Jason Dadakis ’99 is director of health and regulatory affairs for Southern California’s Orange County Water District. (Photo by Eli Burakian ’00)

“The governor’s declaration is unprecedented,” says Dadakis, the director of health and regulatory affairs for Southern California’s Orange County Water District (OCWD). “California has been through tough droughts before, but not quite as long as this and not quite as severe. It has been this bad for four years, and eight of the last 10 years have been well below average.”

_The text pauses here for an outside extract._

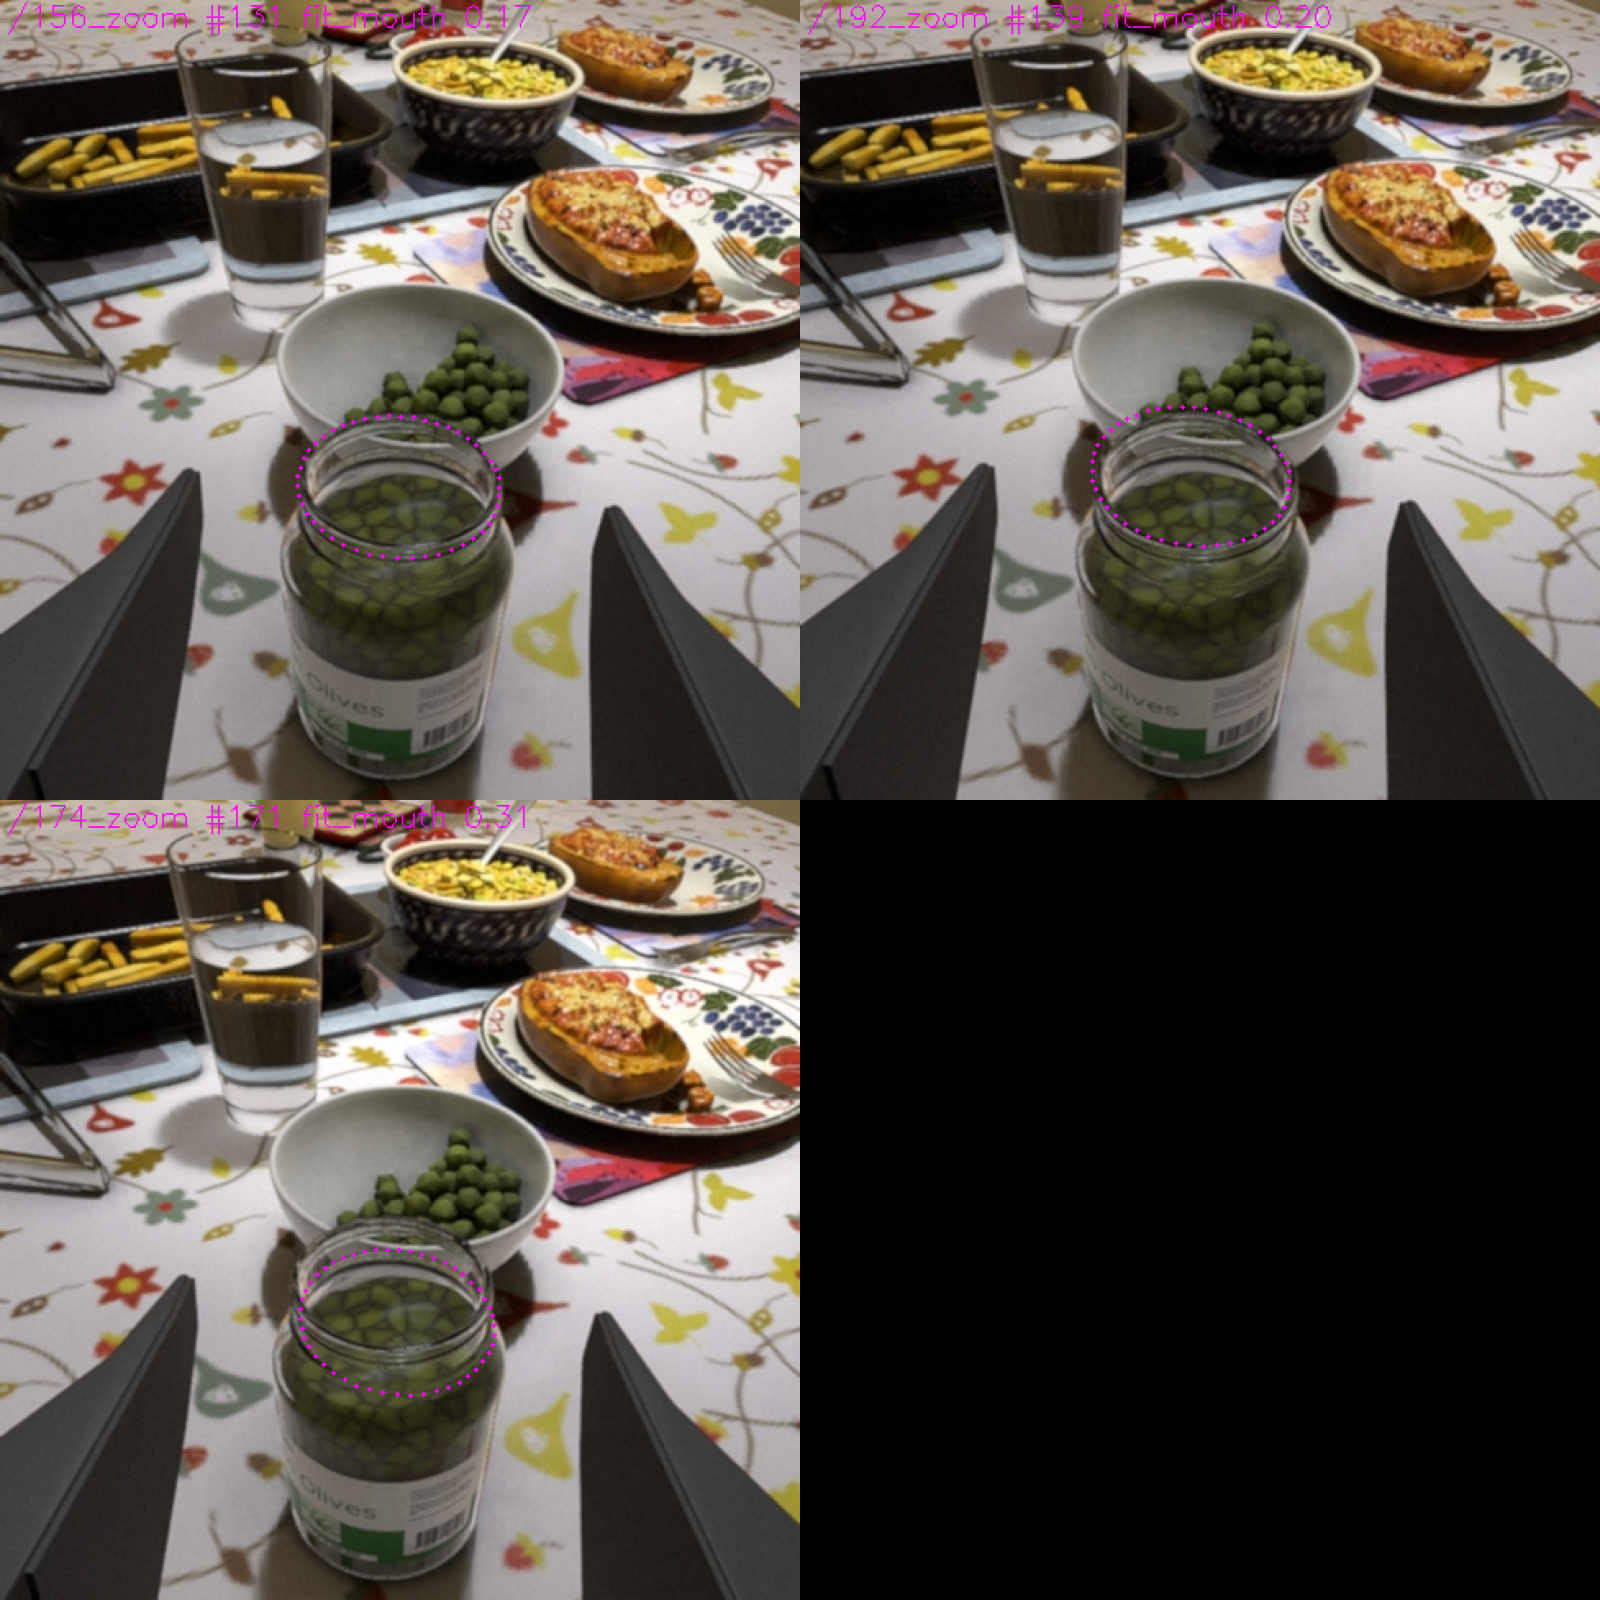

As an undergraduate, Dadakis worked with Professor of Earth Sciences Carl Renshaw, who is also an adjunct professor at Thayer School of Engineering. Based on experiments conducted in Renshaw’s laboratory, Dadakis wrote his senior thesis on the flow of groundwater through fractured rock, studies that serve him well in his work at OCWD.

Serving a population of more than 2.4 million, OCWD operates the world’s largest recycled potable water operation, known as the Groundwater Replenishment System (GWRS). “The name tells you a lot about what we do,” says Dadakis.

Groundwater depletion is a worrisome concern in times of drought. The United States Geological Survey (USGS) reports that in the U.S., groundwater is the source of drinking water for about half the total population. In times of drought, excess pumping from wells endangers the long-term sustainability of the subterranean aquifers that hold the groundwater, according to USGS.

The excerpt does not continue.